D-Wave – Fast Enough to Win my Bet?

Really Would Like to Get That Raclette Cheese.

Last summer I had to ship a crate of maple syrup to Matthias Troyer at the ETHZ in Switzerland. The conditions we had agreed on for our performance bet were so that, at this point, the D-Wave One could not show a clear performance advantage over a conventional, modern CPU running fine-tuned optimization code. The machine held its own, but there weren’t any problem classes to point to that really demonstrated massive performance superiority.

Impressive benchmark graph. Next on my Christmas wishlist: A decisive widening of the gap between the green QMC curve and the blue D-Wave line as the problem size increases (as is the case when compared to the red Simulated Annealing curve).
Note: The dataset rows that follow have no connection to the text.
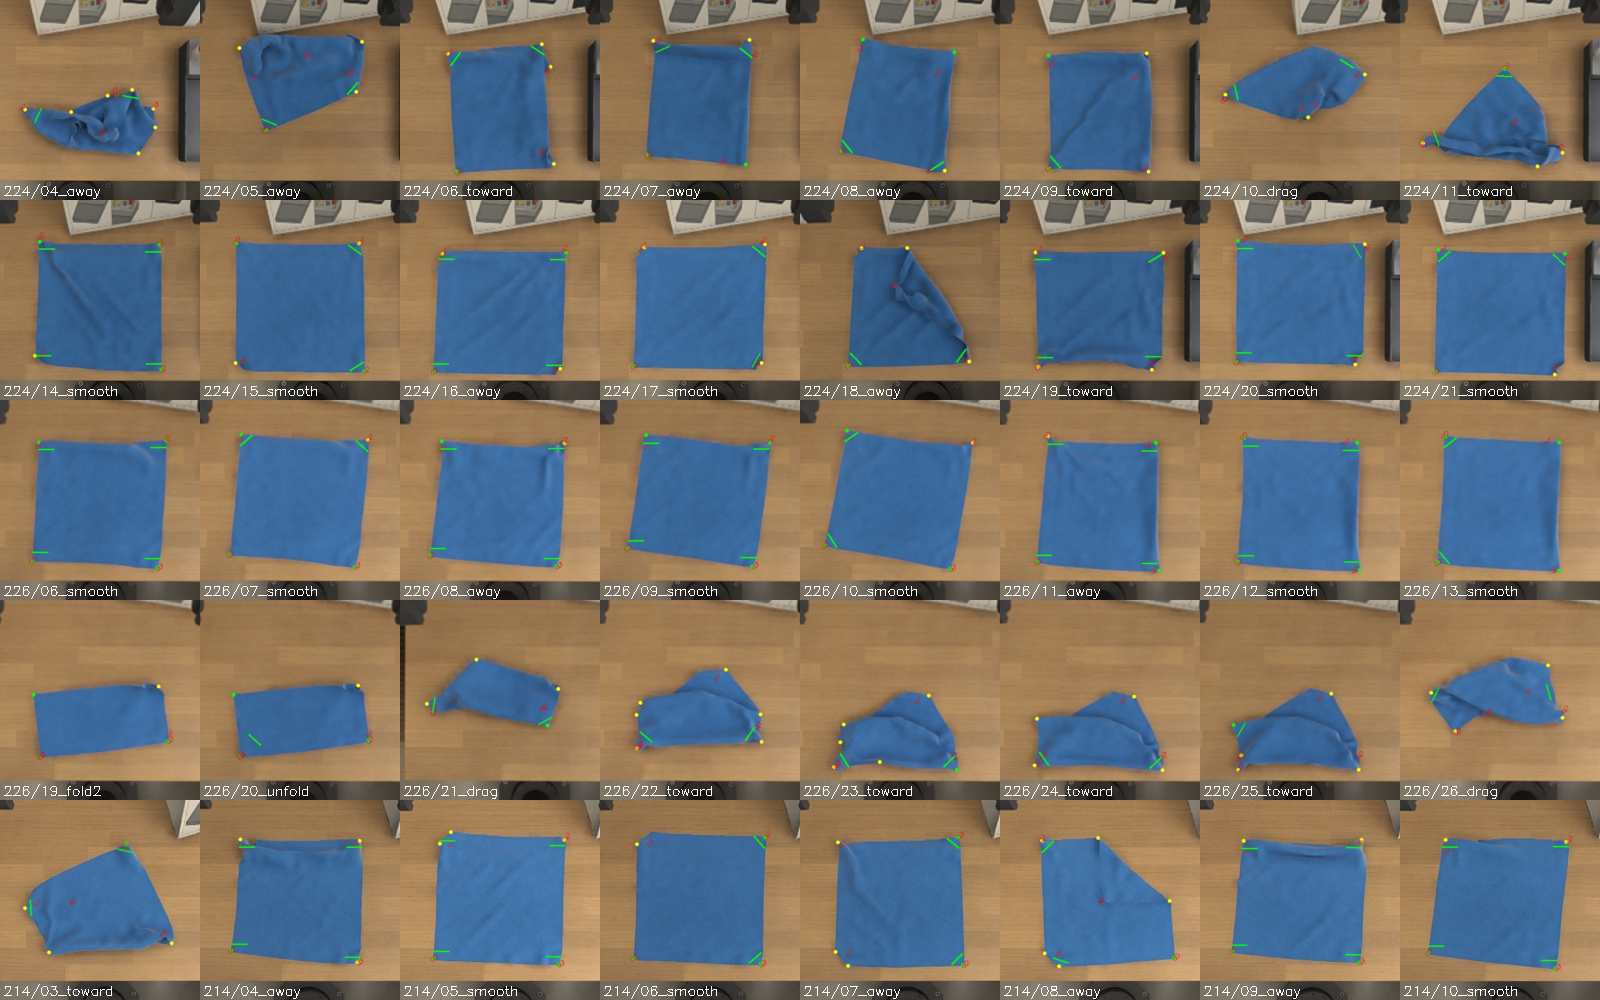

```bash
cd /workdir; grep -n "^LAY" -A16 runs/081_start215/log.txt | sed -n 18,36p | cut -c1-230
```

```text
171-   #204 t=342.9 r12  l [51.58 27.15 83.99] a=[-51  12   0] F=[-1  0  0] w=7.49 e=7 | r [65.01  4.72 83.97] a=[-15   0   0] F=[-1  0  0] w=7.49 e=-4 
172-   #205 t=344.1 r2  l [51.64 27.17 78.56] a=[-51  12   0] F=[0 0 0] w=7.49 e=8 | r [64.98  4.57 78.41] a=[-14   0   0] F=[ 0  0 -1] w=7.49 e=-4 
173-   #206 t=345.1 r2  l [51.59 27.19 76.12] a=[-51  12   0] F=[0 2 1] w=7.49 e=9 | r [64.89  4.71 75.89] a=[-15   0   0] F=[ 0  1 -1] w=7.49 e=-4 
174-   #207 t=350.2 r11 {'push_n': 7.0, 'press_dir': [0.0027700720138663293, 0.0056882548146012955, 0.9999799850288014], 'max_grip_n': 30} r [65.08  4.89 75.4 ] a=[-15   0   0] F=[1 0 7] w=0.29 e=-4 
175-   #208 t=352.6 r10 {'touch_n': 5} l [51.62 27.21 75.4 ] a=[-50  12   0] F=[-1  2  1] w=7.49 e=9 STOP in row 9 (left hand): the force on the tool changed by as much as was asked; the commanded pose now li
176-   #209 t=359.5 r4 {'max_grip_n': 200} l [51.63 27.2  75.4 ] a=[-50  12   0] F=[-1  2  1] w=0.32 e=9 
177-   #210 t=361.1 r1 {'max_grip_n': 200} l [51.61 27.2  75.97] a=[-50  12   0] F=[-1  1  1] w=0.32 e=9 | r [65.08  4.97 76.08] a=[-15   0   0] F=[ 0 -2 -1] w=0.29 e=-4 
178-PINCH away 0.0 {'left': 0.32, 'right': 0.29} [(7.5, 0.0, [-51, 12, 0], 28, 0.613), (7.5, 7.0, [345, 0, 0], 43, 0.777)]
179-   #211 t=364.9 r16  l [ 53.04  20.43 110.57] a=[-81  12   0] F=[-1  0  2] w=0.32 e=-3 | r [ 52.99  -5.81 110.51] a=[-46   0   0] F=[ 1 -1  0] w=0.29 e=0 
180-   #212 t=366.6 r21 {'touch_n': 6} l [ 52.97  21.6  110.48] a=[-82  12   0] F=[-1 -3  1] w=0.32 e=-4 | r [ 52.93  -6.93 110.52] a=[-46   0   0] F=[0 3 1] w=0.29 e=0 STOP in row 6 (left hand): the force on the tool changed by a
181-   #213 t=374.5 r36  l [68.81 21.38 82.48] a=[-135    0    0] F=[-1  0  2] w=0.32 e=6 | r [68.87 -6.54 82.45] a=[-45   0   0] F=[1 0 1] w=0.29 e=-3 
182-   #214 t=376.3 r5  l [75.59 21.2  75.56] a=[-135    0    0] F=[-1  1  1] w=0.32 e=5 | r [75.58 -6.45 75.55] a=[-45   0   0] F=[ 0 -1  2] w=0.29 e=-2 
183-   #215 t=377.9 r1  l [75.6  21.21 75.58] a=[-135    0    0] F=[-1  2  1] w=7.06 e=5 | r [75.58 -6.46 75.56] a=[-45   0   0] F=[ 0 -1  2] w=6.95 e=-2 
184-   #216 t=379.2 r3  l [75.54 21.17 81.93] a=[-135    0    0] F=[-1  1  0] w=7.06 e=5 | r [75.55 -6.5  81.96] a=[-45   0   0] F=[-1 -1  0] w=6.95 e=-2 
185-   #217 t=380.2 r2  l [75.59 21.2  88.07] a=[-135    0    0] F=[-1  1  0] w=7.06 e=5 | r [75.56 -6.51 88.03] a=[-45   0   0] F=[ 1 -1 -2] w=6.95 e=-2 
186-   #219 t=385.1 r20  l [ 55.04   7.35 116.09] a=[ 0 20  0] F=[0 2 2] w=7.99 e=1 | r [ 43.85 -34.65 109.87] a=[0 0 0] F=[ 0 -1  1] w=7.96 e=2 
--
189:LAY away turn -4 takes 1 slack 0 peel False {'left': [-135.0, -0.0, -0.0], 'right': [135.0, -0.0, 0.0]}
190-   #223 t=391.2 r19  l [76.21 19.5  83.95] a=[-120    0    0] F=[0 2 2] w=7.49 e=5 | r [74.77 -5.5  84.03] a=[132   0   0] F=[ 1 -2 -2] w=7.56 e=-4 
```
The big news to take away from the recent Google/D-Wave performance benchmark is that, with certain problem instances, the D-Wave machine clearly shines. 100 million times better in comparison to a Quantum Monte Carlo Simulation is nothing to sneeze at. This doesn’t mean that I would now automatically win my bet with Matthias if we were to repeat it with the D-Wave Two, but it’ll make it much more interesting for sure.

One advantage of being hard-pressed to find time for blogging is that once I get around to commenting on recent developments, most other reactions are already in. Matthias provided this excellent write-up, and the former D-Wave critic-in-chief remains in retirement. Scott Aaronson’s blog entry on the matter strikes a (comparatively) conciliatory tone. One of his comments explains one of the reason for this change:

“[John Martinis] told me that some of the engineering D-Wave had done (e.g., just figuring out how to integrate hundreds of superconducting qubits while still having lines into them to control the couplings) would be useful to his group. That’s one of the main things that caused me to moderate a bit (while remaining as intolerant as ever of hype).”

Scott also gave a pretty balanced interview to the MIT News (although I have to subtract a star on style for working in a dig at Geordie Rose – clearly the two won’t become best buds in this lifetime).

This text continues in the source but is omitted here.